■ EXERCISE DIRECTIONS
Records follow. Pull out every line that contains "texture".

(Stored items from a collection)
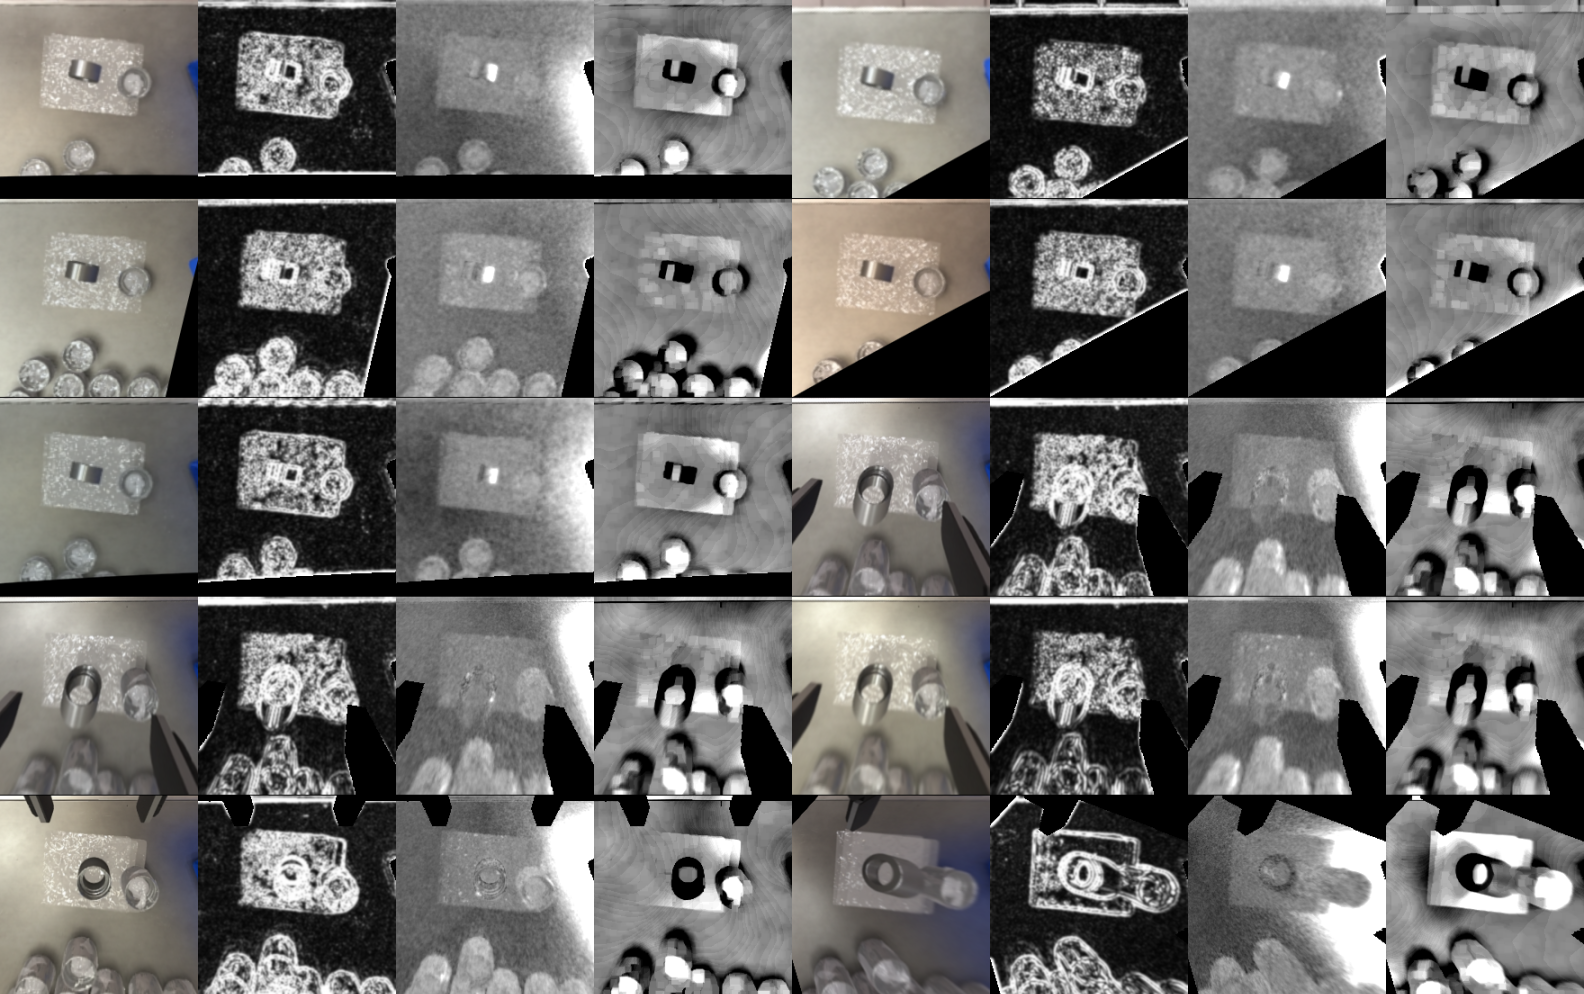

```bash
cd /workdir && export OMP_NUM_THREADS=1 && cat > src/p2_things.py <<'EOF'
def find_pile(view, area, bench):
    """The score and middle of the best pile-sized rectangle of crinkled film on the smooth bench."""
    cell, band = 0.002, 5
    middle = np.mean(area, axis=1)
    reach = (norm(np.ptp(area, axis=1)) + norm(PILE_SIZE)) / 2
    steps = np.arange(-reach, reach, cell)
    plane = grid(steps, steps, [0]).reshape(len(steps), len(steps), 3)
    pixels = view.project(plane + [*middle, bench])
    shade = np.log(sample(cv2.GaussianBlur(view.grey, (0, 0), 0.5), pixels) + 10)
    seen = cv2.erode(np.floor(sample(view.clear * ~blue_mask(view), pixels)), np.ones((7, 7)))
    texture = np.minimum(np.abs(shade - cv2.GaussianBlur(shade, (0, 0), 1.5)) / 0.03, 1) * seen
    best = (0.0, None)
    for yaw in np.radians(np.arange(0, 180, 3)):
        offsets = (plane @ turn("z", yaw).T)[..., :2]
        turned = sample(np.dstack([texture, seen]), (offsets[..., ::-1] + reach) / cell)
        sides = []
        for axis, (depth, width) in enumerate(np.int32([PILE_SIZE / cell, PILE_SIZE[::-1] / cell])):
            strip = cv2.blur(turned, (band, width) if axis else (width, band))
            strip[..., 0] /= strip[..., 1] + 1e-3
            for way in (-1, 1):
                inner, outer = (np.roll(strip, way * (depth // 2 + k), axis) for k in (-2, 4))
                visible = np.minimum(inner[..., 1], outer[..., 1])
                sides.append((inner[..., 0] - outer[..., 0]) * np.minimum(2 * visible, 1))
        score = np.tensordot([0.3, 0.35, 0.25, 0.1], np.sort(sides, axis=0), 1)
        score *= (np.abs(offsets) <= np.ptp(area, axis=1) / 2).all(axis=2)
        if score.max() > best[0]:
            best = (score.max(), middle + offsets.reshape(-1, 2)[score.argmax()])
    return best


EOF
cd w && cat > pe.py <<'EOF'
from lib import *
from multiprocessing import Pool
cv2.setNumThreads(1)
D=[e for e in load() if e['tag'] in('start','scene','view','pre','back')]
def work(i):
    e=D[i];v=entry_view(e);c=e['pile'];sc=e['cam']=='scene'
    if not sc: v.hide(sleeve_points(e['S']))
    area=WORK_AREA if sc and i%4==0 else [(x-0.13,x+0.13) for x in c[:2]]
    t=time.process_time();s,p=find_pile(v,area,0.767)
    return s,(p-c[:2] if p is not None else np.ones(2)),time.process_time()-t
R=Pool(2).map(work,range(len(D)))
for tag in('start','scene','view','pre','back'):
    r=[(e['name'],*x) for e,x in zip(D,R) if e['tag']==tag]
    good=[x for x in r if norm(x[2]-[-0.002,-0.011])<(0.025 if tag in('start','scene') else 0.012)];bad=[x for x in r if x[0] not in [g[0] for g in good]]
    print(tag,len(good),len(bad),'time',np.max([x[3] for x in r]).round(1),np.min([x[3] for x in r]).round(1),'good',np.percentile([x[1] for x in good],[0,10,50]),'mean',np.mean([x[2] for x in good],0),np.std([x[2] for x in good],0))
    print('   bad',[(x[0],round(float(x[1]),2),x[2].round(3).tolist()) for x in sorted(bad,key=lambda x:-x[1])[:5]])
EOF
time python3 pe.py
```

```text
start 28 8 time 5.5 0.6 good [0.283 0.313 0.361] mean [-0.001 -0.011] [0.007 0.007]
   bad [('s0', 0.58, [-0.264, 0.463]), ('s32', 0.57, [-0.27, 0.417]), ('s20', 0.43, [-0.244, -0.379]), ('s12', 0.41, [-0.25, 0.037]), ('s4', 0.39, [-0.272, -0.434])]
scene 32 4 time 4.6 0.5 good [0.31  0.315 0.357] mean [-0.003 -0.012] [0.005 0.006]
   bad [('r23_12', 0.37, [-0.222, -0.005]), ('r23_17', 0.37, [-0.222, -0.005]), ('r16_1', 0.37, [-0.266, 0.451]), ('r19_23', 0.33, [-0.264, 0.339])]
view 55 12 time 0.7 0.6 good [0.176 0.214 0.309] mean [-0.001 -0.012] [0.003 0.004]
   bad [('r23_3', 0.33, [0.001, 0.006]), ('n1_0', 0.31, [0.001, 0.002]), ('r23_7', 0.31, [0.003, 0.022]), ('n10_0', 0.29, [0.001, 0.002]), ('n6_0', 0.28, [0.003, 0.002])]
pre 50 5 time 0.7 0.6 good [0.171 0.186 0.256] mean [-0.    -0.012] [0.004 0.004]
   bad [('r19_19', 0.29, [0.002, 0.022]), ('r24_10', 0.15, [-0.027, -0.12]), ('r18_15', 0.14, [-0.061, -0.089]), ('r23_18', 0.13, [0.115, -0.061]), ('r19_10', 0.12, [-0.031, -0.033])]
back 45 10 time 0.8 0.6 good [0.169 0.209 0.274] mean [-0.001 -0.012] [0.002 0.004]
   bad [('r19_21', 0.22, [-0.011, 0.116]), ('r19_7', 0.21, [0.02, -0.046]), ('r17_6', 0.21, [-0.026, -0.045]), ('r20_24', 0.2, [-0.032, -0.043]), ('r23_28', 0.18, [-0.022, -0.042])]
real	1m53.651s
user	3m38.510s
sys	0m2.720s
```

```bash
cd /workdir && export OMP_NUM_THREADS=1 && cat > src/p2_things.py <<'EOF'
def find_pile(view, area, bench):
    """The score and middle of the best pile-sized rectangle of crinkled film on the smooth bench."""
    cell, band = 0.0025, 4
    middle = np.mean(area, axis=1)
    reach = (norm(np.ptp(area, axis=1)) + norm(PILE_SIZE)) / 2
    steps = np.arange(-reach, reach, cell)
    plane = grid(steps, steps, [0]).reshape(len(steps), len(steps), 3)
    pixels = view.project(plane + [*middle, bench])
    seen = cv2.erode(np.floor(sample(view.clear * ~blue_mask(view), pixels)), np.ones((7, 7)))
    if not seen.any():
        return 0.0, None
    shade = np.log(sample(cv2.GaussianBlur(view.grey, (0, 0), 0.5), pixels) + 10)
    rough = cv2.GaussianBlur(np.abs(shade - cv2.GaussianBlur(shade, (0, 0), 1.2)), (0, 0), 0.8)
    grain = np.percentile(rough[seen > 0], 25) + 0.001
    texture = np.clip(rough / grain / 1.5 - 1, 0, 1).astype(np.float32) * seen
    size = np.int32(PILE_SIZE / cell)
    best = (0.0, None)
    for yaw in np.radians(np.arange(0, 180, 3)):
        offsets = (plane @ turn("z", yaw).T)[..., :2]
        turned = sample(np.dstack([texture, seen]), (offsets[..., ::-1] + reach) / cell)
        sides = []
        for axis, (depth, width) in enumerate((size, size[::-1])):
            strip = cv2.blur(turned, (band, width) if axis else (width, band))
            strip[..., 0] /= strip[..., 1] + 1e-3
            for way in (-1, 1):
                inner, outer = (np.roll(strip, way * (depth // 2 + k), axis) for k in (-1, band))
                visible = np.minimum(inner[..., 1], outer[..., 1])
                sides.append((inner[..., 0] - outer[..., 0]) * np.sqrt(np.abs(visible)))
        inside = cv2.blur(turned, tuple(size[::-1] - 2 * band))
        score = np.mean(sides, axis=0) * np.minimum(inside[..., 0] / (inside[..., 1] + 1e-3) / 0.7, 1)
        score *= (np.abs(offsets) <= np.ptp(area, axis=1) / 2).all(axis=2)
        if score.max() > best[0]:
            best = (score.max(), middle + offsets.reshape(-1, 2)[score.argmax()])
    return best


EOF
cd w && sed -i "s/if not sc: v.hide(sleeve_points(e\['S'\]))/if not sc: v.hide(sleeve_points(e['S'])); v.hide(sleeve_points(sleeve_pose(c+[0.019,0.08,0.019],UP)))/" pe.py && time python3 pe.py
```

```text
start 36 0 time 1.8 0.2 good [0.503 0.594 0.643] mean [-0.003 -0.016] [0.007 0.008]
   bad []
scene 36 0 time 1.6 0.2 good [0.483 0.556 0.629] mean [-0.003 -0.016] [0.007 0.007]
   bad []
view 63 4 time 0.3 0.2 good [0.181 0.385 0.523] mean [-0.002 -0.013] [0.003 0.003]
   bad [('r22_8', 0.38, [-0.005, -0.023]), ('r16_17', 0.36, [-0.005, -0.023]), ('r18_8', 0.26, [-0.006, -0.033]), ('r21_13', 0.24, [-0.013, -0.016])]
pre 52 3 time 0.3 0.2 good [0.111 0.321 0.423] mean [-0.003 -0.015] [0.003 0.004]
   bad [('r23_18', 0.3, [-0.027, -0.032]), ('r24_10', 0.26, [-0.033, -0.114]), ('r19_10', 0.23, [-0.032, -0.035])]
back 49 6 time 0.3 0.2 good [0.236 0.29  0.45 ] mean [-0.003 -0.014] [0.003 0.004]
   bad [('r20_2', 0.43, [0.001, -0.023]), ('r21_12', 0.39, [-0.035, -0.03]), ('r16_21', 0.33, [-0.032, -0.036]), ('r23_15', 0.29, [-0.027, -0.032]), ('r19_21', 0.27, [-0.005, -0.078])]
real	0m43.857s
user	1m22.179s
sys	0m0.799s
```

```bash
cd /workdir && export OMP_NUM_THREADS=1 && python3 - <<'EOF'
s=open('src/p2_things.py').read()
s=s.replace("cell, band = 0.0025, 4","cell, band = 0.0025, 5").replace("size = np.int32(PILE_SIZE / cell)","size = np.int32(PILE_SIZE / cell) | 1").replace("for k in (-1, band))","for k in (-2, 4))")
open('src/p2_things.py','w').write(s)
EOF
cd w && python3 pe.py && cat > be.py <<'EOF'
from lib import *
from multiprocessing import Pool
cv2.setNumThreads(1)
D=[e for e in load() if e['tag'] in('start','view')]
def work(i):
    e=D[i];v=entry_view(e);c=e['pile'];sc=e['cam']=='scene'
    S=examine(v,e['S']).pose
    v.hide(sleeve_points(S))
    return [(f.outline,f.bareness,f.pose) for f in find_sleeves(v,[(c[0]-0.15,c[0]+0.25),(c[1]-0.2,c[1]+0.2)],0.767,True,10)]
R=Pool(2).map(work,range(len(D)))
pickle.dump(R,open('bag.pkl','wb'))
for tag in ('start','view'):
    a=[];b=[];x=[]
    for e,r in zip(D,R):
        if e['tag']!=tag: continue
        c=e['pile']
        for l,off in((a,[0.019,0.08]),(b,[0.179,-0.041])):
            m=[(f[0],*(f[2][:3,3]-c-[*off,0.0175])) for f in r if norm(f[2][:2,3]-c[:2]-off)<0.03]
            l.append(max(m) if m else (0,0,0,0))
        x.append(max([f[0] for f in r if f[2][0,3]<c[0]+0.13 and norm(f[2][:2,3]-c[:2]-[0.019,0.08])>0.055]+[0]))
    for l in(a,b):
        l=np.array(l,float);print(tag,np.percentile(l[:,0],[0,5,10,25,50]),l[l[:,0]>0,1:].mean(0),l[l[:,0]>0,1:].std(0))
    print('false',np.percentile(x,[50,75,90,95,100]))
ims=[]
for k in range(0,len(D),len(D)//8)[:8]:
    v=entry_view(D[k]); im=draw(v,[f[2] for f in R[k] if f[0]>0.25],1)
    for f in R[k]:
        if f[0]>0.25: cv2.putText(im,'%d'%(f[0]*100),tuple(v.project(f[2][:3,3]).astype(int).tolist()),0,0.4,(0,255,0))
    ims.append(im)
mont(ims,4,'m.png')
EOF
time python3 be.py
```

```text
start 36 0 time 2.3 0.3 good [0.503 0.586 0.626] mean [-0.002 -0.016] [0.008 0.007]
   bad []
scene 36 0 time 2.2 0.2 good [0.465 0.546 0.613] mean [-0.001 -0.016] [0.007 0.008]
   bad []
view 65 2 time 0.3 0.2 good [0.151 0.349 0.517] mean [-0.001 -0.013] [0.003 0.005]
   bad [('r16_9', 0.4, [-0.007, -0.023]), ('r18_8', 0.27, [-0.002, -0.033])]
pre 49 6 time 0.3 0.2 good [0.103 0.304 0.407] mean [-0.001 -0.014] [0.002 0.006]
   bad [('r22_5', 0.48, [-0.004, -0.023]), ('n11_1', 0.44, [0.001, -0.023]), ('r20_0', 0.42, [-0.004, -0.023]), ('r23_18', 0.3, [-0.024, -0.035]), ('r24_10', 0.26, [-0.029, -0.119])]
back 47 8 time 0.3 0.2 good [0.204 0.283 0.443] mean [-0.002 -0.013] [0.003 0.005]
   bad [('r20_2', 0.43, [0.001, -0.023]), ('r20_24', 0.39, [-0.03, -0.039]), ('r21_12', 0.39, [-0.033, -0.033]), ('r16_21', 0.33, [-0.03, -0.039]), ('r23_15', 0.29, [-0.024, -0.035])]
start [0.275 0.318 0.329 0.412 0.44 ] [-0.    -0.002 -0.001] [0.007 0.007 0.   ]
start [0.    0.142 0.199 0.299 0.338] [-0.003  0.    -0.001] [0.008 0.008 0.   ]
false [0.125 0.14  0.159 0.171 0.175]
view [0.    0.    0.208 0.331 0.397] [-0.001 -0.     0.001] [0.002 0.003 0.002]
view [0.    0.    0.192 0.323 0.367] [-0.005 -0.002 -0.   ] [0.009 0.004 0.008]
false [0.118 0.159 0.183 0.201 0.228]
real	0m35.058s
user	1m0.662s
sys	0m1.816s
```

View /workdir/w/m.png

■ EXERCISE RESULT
    texture = np.minimum(np.abs(shade - cv2.GaussianBlur(shade, (0, 0), 1.5)) / 0.03, 1) * seen
        turned = sample(np.dstack([texture, seen]), (offsets[..., ::-1] + reach) / cell)
    texture = np.clip(rough / grain / 1.5 - 1, 0, 1).astype(np.float32) * seen
        turned = sample(np.dstack([texture, seen]), (offsets[..., ::-1] + reach) / cell)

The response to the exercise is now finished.